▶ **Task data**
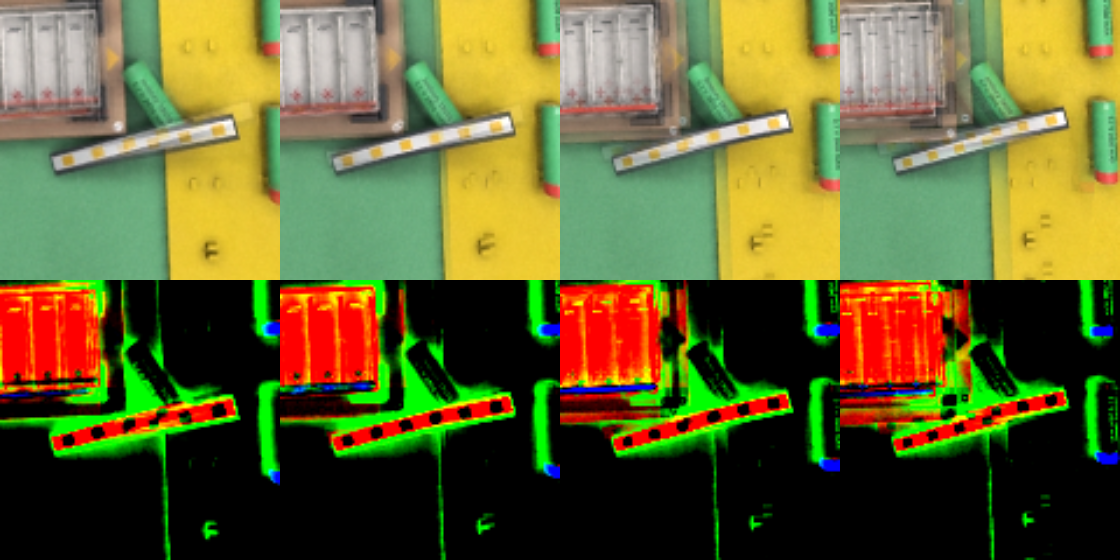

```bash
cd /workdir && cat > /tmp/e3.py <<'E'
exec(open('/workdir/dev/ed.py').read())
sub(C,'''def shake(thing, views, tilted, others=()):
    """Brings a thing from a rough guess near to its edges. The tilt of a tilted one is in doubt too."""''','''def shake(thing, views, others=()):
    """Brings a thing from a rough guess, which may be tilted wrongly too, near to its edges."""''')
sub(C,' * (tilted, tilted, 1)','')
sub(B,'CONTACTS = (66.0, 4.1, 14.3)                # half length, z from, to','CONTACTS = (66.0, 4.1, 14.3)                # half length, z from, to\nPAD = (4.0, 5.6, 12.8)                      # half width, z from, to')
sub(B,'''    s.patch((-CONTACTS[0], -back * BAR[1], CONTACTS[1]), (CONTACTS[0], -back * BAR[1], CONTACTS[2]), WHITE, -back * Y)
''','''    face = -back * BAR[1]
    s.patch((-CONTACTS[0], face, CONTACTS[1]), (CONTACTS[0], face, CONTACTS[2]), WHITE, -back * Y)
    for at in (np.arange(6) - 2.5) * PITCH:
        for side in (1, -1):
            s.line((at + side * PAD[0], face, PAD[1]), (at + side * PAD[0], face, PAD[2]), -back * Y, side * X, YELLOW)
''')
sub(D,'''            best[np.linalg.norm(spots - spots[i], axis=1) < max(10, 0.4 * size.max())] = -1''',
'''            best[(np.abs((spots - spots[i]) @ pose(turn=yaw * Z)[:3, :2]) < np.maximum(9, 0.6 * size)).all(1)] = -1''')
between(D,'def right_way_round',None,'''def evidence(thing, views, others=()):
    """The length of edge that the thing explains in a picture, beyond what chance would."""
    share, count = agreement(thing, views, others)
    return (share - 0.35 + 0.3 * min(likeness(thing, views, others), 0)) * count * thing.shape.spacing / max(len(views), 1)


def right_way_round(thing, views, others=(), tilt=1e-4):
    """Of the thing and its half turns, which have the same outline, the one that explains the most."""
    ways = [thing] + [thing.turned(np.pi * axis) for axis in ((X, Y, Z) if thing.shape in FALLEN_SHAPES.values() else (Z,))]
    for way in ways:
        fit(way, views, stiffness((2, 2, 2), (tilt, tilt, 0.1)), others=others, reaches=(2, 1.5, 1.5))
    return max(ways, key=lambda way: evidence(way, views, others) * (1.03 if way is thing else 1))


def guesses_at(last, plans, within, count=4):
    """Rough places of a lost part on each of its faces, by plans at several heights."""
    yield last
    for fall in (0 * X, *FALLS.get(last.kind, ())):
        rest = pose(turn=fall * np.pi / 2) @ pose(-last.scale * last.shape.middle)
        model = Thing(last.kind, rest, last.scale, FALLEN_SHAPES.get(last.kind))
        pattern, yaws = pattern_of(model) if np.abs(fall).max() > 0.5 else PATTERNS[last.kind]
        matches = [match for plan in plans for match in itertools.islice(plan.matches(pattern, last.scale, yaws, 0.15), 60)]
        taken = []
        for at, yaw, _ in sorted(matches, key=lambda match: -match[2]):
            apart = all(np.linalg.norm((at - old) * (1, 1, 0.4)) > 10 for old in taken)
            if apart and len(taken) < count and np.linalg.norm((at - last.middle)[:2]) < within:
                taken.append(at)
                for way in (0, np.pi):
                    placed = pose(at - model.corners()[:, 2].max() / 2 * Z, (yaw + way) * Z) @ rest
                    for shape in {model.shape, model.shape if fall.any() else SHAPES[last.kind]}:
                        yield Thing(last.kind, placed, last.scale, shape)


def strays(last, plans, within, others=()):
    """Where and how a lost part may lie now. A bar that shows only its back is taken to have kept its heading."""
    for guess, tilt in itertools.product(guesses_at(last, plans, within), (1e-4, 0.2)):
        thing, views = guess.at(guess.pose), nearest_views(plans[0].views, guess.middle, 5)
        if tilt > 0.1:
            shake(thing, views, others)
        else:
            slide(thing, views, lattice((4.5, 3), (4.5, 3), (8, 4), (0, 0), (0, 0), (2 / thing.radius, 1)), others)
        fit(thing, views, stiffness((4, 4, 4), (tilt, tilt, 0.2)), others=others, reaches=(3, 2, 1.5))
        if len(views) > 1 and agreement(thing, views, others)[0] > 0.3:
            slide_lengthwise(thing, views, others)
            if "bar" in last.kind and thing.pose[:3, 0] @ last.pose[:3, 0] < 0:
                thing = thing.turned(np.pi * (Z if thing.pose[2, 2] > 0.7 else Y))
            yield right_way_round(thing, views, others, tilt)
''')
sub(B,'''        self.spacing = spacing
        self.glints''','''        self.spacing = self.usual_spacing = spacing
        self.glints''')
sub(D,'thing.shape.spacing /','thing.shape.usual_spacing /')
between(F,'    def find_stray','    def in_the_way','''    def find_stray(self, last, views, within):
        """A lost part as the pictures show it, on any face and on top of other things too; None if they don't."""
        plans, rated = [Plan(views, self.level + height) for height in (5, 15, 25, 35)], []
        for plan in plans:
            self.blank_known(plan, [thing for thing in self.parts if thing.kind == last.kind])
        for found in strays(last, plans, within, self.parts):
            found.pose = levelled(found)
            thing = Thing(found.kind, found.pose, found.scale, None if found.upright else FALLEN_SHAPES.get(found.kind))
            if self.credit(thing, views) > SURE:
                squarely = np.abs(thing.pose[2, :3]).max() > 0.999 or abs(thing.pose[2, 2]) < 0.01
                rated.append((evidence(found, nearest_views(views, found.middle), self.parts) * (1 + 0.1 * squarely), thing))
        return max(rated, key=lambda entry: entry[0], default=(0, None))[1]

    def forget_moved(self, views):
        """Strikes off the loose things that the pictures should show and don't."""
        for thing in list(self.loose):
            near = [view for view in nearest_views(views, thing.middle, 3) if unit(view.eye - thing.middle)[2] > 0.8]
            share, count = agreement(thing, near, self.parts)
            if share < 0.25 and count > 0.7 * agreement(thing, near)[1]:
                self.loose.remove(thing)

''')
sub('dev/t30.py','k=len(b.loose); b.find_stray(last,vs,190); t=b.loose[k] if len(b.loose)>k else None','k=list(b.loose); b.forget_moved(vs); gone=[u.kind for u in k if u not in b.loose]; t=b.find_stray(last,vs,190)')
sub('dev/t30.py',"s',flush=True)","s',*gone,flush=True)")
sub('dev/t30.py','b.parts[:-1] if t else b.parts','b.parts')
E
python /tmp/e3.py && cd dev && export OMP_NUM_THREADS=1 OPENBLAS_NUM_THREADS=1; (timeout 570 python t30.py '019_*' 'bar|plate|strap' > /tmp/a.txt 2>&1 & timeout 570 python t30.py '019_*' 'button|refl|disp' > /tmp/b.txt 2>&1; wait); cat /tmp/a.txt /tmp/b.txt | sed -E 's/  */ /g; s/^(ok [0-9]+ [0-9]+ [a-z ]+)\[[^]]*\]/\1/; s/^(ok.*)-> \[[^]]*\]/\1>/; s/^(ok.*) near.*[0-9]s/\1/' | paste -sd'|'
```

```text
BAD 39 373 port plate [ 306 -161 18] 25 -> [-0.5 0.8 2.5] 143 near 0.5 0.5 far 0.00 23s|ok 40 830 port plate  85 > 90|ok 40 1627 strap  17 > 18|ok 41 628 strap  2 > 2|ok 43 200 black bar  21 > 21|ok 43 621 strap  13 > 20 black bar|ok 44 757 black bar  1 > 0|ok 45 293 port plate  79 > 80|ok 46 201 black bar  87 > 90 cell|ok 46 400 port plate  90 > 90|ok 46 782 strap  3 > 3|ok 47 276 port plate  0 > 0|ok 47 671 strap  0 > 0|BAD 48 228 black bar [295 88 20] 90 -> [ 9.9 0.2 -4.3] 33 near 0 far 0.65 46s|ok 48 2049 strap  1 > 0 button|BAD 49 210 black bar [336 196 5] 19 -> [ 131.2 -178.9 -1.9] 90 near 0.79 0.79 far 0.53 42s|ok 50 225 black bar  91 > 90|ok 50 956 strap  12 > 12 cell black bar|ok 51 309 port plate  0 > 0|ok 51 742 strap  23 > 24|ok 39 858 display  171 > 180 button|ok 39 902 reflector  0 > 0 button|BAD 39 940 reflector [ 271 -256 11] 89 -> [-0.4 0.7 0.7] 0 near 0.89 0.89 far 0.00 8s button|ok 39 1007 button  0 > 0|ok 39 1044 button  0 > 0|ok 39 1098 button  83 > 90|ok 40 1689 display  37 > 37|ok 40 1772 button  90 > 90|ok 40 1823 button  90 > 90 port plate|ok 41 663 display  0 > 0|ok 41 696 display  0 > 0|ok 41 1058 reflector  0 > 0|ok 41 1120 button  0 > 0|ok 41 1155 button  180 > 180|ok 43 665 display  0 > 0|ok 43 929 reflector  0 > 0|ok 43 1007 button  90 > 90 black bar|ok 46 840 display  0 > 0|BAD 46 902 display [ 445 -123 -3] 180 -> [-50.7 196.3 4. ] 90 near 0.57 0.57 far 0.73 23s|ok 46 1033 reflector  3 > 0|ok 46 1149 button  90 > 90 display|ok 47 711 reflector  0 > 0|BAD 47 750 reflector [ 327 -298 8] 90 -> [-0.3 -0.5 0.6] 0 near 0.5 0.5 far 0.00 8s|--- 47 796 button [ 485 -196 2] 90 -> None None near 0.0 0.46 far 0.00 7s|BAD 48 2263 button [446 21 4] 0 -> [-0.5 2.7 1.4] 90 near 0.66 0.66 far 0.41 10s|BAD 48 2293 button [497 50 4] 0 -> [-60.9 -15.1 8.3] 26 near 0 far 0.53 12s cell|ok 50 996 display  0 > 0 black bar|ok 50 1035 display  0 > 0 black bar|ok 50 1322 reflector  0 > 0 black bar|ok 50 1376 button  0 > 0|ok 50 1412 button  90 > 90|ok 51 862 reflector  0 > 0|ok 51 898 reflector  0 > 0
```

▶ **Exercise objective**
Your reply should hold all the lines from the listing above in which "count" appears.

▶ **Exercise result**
    share, count = agreement(thing, views, others)
    return (share - 0.35 + 0.3 * min(likeness(thing, views, others), 0)) * count * thing.shape.spacing / max(len(views), 1)
def guesses_at(last, plans, within, count=4):
            if apart and len(taken) < count and np.linalg.norm((at - last.middle)[:2]) < within:
            share, count = agreement(thing, near, self.parts)
            if share < 0.25 and count > 0.7 * agreement(thing, near)[1]:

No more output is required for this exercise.